Diabetics often have other health issues - high cholesterol, hypertension and heart disease, for example - that also require medication.

"This is a major challenge for us because now the clinician has to prioritize" which drugs patients should take when they cannot afford them all," Lackland said. "We don't want to see a return to the amputations. We have to emphasize that it's a whole lot cheaper to treat the disease than to treat the bad outcomes."

In addition to poor circulation, diabetics also have high risk for stroke and heart attack, among other ailments, he said.

State officials defended the cuts:

"We had to make some very difficult decisions," said Melanie Giese, a state Health and Human Services bureau chief who also is a Diabetes Initiative board member.

Added Health and Human Services spokesman Bryan Kost: "There weren't a lot of places the agency could go."

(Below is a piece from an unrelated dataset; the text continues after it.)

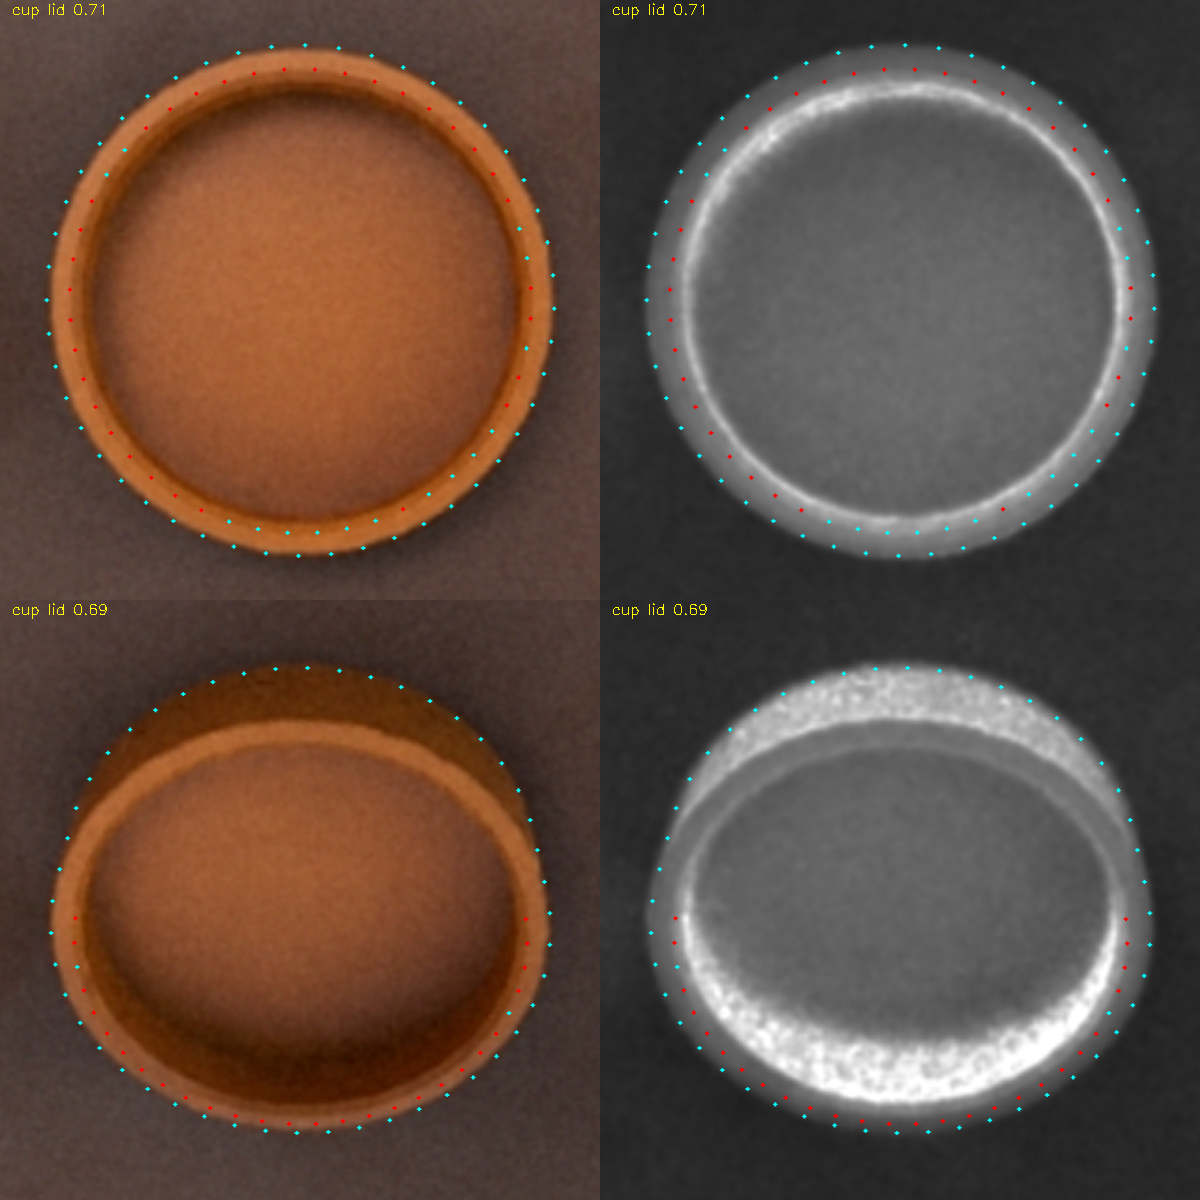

Other Medicaid cuts affecting diabetes patients to take effect in February include:

Insulin pumps, small implants that infuse insulin into the body and are used instead of shots, no longer will be covered for patients with type 2 diabetes.

Podiatry visits no longer will be covered.

The number of pairs of diabetic shoes covered will be reduced from two to one.

The number of pairs of customized diabetic shoe inserts will be reduced from six to three.

In April, the co-pay Medicaid requires for office visits to health providers will be increased from $3 to $3.40, according to the state.

All told, the cuts are expected to save $4.5 million in the current budget year and $15 million in the next budget year, Kost said.

About diabetes

South Carolina ranks 10th nationally in the percentage of population with diabetes, according to the most recent statistics from the state Department of Health and Environmental Control.

In the Palmetto State:

Diabetes is the seventh leading cause of death.

Medicare and Medicaid paid for more than two-thirds of the total hospital costs associated with diabetes.

Diabetes hospital costs have increased by 50 percent in the past five years.